Zdaniem brytyjskiego nadawcy, demokraci obrócili wybór między dwoma kandydatami, w referendum na temat prezydentury Donalda Trumpa.
Pozostań w centrum
Głównymi konkurentami wewnątrzpartyjnymi Joe Bidena byli senator Bernie Sanders oraz senator Elizabeth Warren. Oboje reprezentowali lewą flankę Partii Demokratycznej.
Według BBC Biden nie uległ presji swoich wewnątrzpartyjnych rywali i pozostał w centrum. Nie podpisywał się pod lewicowymi postulatami Sandersa i Warren, którzy na sztandarach nieśli powszechne ubezpieczenia zdrowotne, bezpłatne szkolnictwo wyższe czy opodatkowanie najbogatszych Amerykanów. W konsekwencji pozwoliło mu to na odebranie Trumowi umiarkowanych wyborców republikańskich, którzy nie byli zadowoleni z kontrowersyjnej prezydentury urzędującego prezydenta.

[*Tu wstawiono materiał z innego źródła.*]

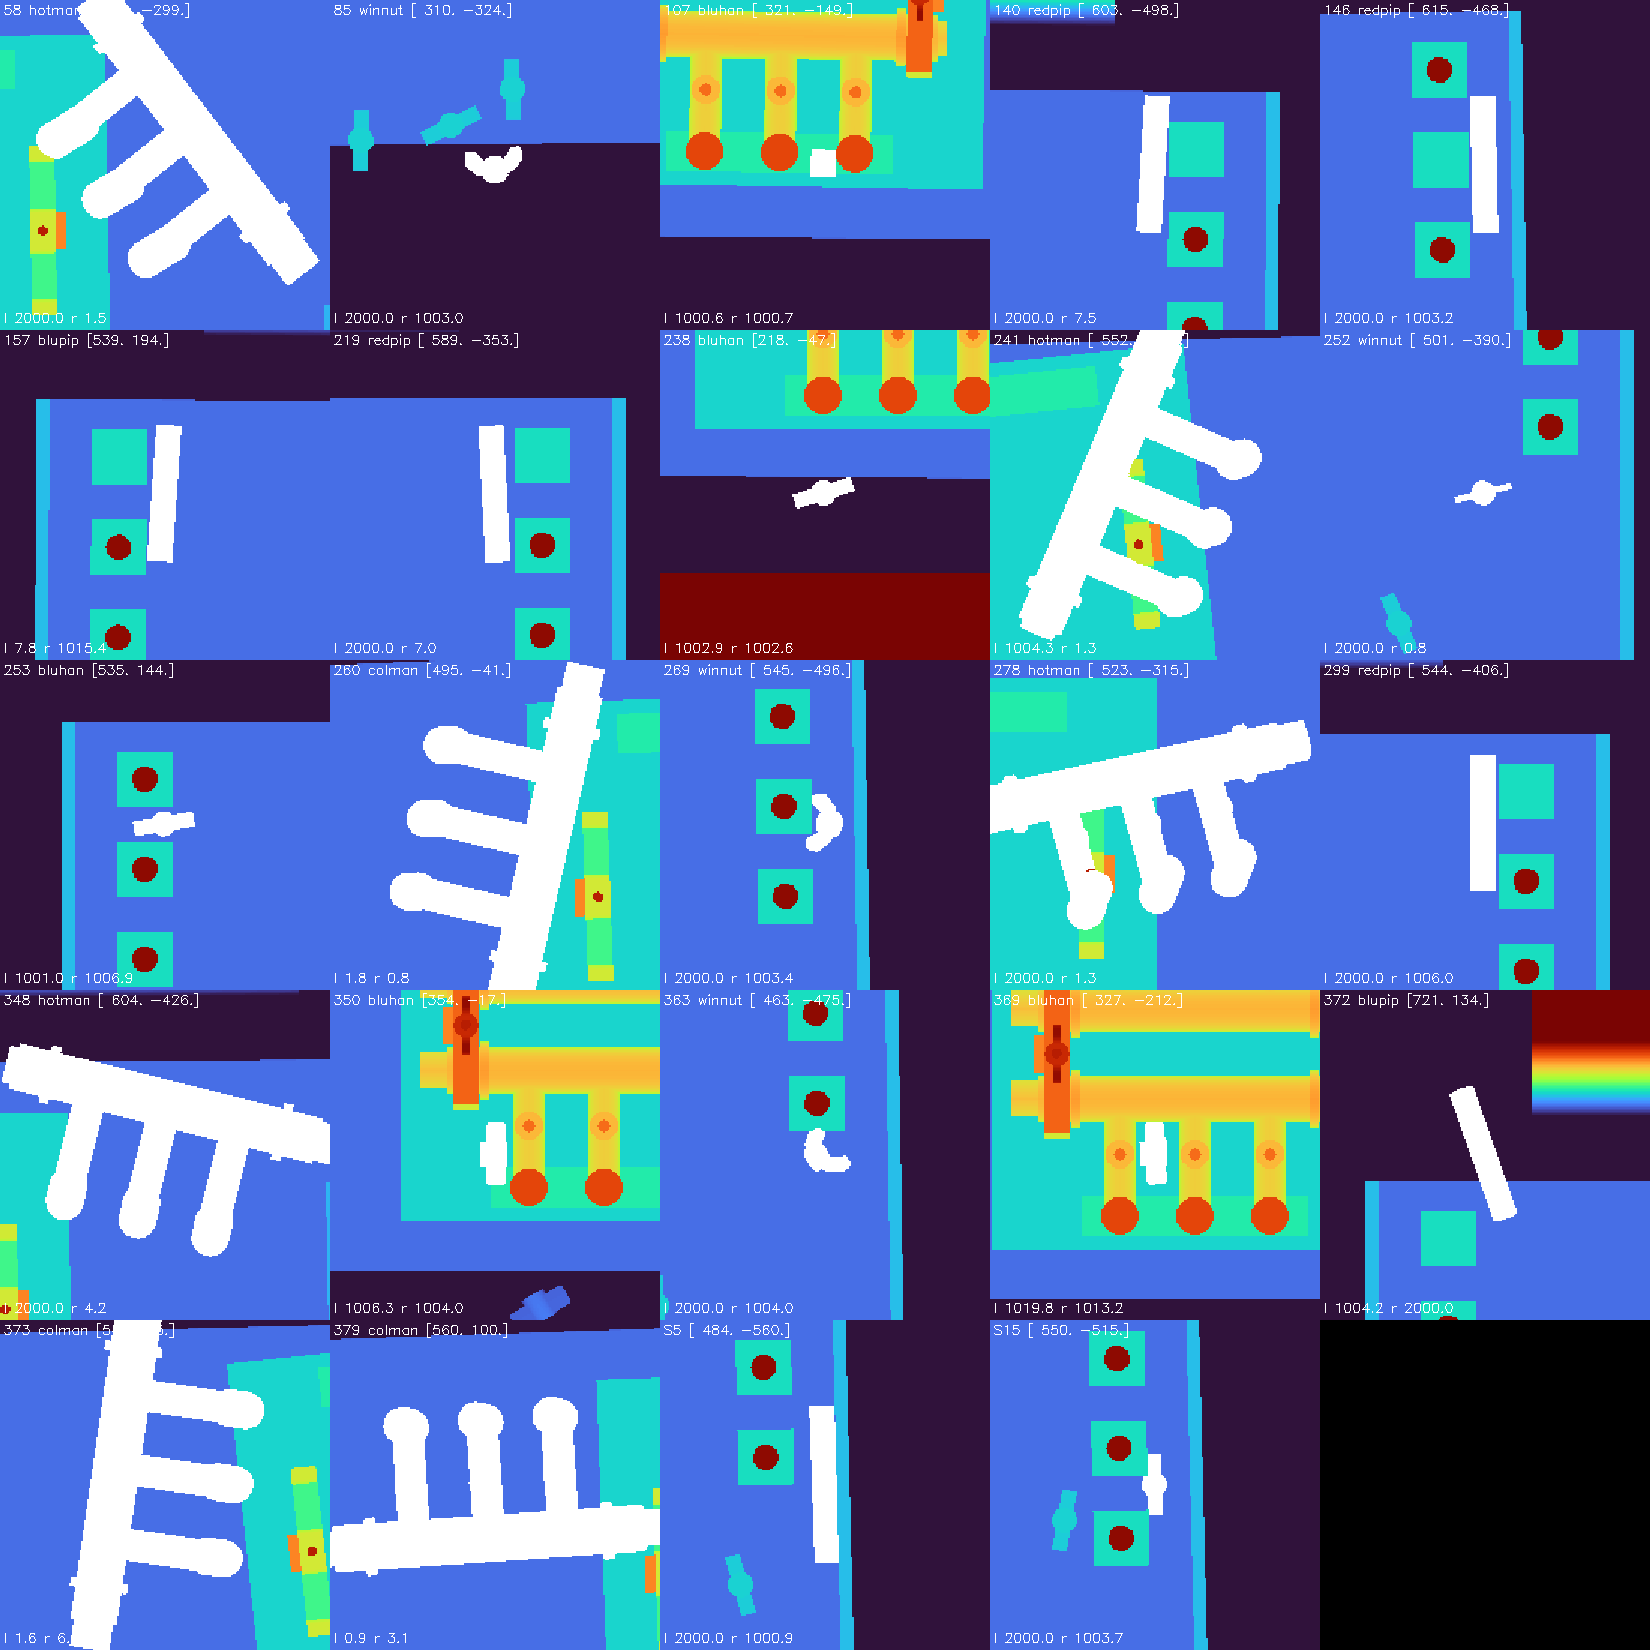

Jednym z niewielu lewicowych postulatów, które podnosił Biden, było zapobieganie zmianom klimatu. Zdaniem BBC mógł być to jednak ukłon w stronę młodego elektoratu, dla którego jest to sprawa priorytetowa.
Więcej pieniędzy, mniej zmartwień
Fundusze na kampanię w USA pozyskuje się ze źródeł prywatnych. Kandydaci muszą skupić część aktywności na pozyskaniu źródeł dochodu, czy to od indywidualnych zwolenników, czy gigantów gospodarczych. Na początku kampanii dysproporcja między Bidenem i Trumem była wielka. Skarbonka demokraty świeciła pustkami, podczas gdy urzędujący prezydent miał na swoim kampanijnym koncie blisko miliard dolarów.
BBC zwraca uwagę, że tendencja ta zaczęła odwracać się w kwietniu, kiedy to zdecydowanie wzrosły szanse Bidena na uzyskanie nominacji Partii Demokratycznej. Na początku października były wiceprezydent miał już o 144 miliony dolarów więcej niż Donald Trump.
W dobie koronawirusa, gdy ludzie nie gromadzili się tłumnie na wiecach, pieniądze na reklamę telewizyjną i internetową były istotne jak nigdy wcześniej. To właśnie przewaga finansowa pozwoliła demokratom na zalanie stacji telewizyjnych i sieci reklamami swojego kandydata.